Family pedigree. The arrow indicates the proband (II-2). Plus signs (+) and minus signs (−) indicate presence and absence, respectively, of R118Q variant of the ACTA2 gene. Slashed line indicates death at the age indicated. Proband son (III-1) has undergone genetic testing but has declined CT surveillance for aneurysmal disease. Proband brother (II-4) underwent emergent repair for dissection at 60y

Full size image

Discussion and conclusions

The ACTA2 gene codes for a smooth muscle-specific isoform of α-actin and is involved in smooth muscle contraction. Mutations in this gene are the most frequently encountered non-syndromic cause of familial thoracic aortic disease, and estimated to encompass 14% of those with this disease [2]. A variety of ACTA2 mutations have been characterized as pathogenic. The overall penetrance of an aortic event with any ACTA2 mutation was observed to be 48%, with an estimated 75% risk of aortic event by 85 years of age. The specific R118Q missense mutation identified in this family is estimated to comprise about 5% of all ACTA2 mutations with an estimated 76% lifetime risk of aortic event by 85 years of age [3]. Although published estimates of risk profiles for specific variants are hindered by small patient cohort sizes, R118Q is also estimated to confer a lower risk of aortic event than other characterized mutations (i.e. R179). Though we do not have genetic testing for 2/4 family members who passed away from dissection, in this family we observed a 100% penetrance of aortic events in family members > 50 years of age.This suggests a higher risk and age dependent penetrance with this variant than previously estimated (Additional file 1).
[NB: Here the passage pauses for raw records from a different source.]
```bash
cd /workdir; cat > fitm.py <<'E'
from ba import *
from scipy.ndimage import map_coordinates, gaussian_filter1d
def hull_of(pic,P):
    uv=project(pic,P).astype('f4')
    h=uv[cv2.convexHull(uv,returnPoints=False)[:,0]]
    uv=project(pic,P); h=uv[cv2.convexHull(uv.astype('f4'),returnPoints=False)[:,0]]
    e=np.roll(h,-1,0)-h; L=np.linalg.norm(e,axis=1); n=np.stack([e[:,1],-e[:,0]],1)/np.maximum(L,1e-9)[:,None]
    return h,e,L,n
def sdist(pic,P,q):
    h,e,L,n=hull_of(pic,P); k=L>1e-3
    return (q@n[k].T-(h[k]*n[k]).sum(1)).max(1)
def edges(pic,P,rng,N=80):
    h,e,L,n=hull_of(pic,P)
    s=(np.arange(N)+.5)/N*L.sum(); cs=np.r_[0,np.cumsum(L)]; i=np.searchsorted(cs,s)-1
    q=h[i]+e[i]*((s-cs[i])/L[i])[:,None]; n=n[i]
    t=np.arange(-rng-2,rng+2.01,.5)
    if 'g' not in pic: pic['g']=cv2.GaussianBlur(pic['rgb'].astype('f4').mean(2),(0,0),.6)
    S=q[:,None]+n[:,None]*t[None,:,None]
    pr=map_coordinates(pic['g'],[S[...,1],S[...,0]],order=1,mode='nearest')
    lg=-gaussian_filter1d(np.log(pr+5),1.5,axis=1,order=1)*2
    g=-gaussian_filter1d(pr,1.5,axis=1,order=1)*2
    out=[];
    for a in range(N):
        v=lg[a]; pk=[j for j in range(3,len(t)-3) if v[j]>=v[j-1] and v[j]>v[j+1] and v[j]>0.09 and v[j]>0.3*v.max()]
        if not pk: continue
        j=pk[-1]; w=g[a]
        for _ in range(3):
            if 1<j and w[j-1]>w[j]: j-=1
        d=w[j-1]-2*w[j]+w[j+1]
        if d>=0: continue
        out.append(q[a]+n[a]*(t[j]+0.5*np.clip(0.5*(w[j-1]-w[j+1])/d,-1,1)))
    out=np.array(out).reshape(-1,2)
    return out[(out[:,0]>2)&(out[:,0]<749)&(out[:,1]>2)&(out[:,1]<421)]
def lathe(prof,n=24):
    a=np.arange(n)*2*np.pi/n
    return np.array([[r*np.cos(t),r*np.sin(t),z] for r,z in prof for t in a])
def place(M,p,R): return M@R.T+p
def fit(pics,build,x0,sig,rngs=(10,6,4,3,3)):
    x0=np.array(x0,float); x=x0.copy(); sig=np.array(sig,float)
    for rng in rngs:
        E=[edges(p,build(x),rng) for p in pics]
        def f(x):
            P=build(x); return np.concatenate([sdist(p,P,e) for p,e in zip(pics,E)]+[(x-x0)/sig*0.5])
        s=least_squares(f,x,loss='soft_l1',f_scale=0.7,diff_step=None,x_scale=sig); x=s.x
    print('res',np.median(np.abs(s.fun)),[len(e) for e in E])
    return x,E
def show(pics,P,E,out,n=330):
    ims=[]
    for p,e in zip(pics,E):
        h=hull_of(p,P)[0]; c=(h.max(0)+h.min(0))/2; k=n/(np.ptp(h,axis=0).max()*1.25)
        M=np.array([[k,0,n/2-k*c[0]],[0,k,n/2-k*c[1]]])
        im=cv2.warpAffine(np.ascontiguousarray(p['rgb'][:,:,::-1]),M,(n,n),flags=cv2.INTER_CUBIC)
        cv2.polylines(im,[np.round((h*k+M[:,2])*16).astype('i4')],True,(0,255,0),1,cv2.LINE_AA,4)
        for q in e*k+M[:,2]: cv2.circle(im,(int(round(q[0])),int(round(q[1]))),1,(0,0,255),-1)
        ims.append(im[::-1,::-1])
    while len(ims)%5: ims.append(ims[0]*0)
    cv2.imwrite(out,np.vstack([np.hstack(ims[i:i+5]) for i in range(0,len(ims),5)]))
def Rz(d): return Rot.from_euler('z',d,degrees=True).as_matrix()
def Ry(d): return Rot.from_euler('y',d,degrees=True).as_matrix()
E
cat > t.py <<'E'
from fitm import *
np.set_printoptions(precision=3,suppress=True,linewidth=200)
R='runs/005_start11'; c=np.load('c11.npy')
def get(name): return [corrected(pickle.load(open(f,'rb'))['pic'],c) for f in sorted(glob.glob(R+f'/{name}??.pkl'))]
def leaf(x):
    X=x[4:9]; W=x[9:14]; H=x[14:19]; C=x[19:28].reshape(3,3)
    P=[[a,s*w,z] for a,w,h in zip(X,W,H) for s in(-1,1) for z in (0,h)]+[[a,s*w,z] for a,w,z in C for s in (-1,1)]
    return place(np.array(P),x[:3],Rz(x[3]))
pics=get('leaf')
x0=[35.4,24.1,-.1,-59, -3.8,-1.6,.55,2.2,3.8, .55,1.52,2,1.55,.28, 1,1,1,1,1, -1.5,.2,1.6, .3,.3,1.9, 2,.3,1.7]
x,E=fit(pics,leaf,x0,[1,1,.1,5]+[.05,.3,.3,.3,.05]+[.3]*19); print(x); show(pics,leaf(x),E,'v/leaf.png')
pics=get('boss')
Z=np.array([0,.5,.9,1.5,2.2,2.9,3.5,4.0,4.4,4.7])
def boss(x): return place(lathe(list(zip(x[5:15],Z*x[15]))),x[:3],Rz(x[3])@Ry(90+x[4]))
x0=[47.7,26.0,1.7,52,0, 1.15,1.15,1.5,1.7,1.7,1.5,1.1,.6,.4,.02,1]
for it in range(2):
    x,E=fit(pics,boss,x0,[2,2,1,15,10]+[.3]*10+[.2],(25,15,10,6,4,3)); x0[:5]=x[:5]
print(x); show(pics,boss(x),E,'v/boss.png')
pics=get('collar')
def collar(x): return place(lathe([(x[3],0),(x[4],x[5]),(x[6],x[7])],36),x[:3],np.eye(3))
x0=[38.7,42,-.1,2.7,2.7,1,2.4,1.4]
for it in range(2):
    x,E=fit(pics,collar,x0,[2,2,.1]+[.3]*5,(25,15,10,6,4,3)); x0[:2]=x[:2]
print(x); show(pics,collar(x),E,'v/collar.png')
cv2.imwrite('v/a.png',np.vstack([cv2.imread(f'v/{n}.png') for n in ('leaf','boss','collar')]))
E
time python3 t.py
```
In the current era of excellent outcomes in elective aortic surgery, we advocate an aggressive approach to elective repair in patients at elevated risk for aortic events. We further advocate strict aortic surveillance in patients with this and other high-risk genetic variants. The decision for repair should account for family history (including age of dissection of other family members), patient preferences, and concomitant cardiovascular pathology [4]. Threshold aneurysm diameter for repair in these patients remains controversial but repair at diameters ≥ 4.0–4.5 cm should be strongly considered in otherwise healthy patients with a strong family history of dissection [5, 6]. At our experienced center we advocate replacement at 4.5 cm in patients with an ACTA2 mutation and a strong family history of dissection. As these disorders become increasingly recognized and families followed with imaging surveillance with elective aneurysmal repair when indicated, we hope for a reduction in morbidity and mortality in these families, We also advocate for strict surveillance and genetic testing in all patients with a family history of aortic dissection.